BLUE RECORD#076 (2002年2月1日 発行号)

アナログジェネレーション VOL.5 '78 Analog's

文・HAJIME YONEDA(mail to:marlboro@bluerecord.com

   

 

   

  • 松田優作/LP『Uターン』/ビクター
  • Char/LP『THRILL』/キャニオンレコード
  • ジョー山中/LP『武道館ライヴ』/アトランティック
  • CREATION/EP「暗闇のレオ」/TOSHIBA-EMI
  • 矢沢永吉/LP『GOLDRUSH』/CBSソニー
  • 甲斐バンド/LP『誘惑』/TOSHIBA-EMI
  • サザンオールスターズ/EP「勝手にシンドバッド」/ビクター
  • 水谷 豊/EP「表参道軟派ストリート」/フォーライフレコード
  • 世良公則&ツイスト/LP『Twist』/キャニオンレコード
  • 桑名正博/LP『テキーラ・ムーン』/RCA

  •  今回アナログジェネレーションでとりあげるのは、1978年にリリースされたの日本ロックのアナログ盤。まずはみなさん御存知の、中島みゆきの3rdアルバム『愛していると云ってくれ』('78年4月リリース)から。というのは、もちろん“な〜んちゃって”だ。聴いちょらんのだから、書けん書けん。と言いつつも、女性読者のためにちょっとだけ前フリしますから、'78年という時代を軽く把握してくださいね。
     中島みゆきのデビュー作は、『みんな去ってしまった』('76年10月)です。翌年『あ・り・が・と・う』('77年11月)を発表、そして『愛していると云ってくれ』('77年4月)となります。

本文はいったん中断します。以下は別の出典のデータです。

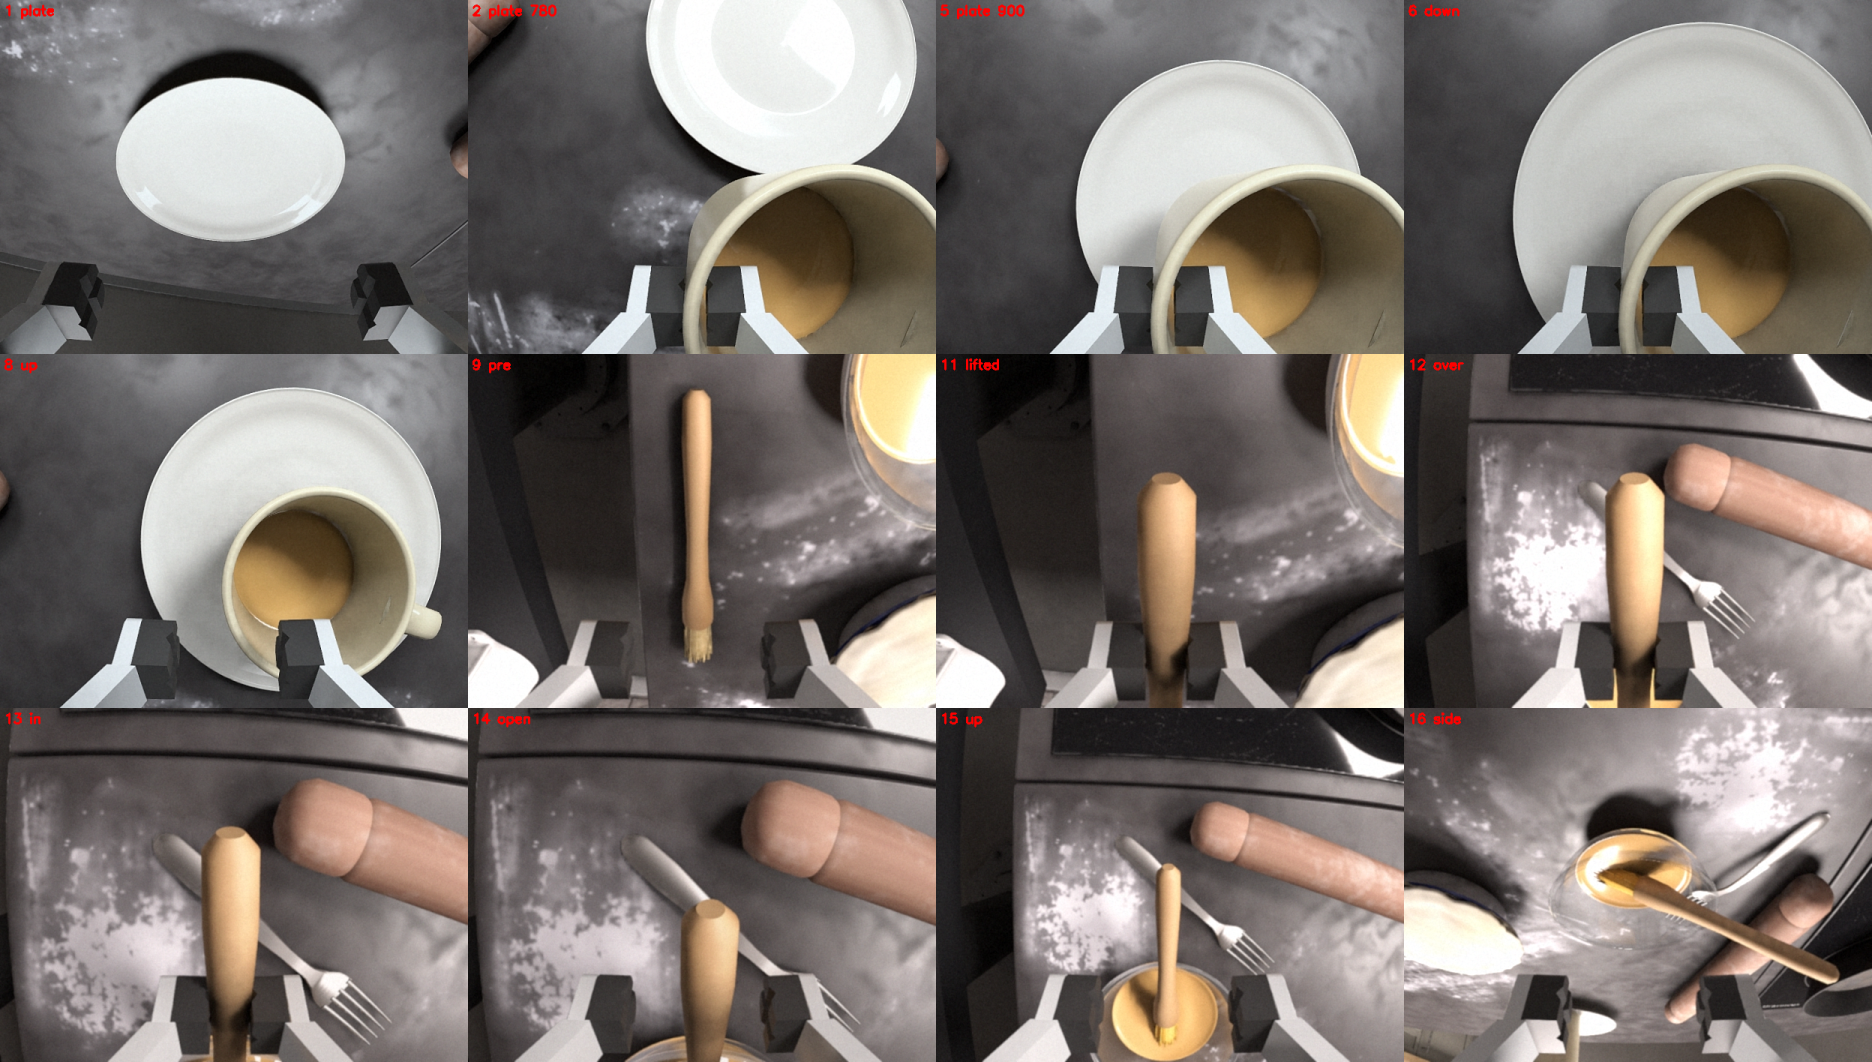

2枚目の『あ・り・が・と・う』と、3枚目の『愛していると云ってくれ』の間に出したシングル曲こそ、かの有名な「わかれうた」。つまり今回は、中島みゆきの「わかれうた」が流行っていた頃のアナログレコードのお話です。えっ、中島みゆきも「わかれうた」も知らないって?! それはこまった…。じゃ、もう1発補足しとくと、ユーミンが「埠頭を渡る風」を収録した『流線型'80』('78年11月)を出し、サザンオールスターズが「勝手にシンドバッド」でデビューした頃のお話です。これでOK?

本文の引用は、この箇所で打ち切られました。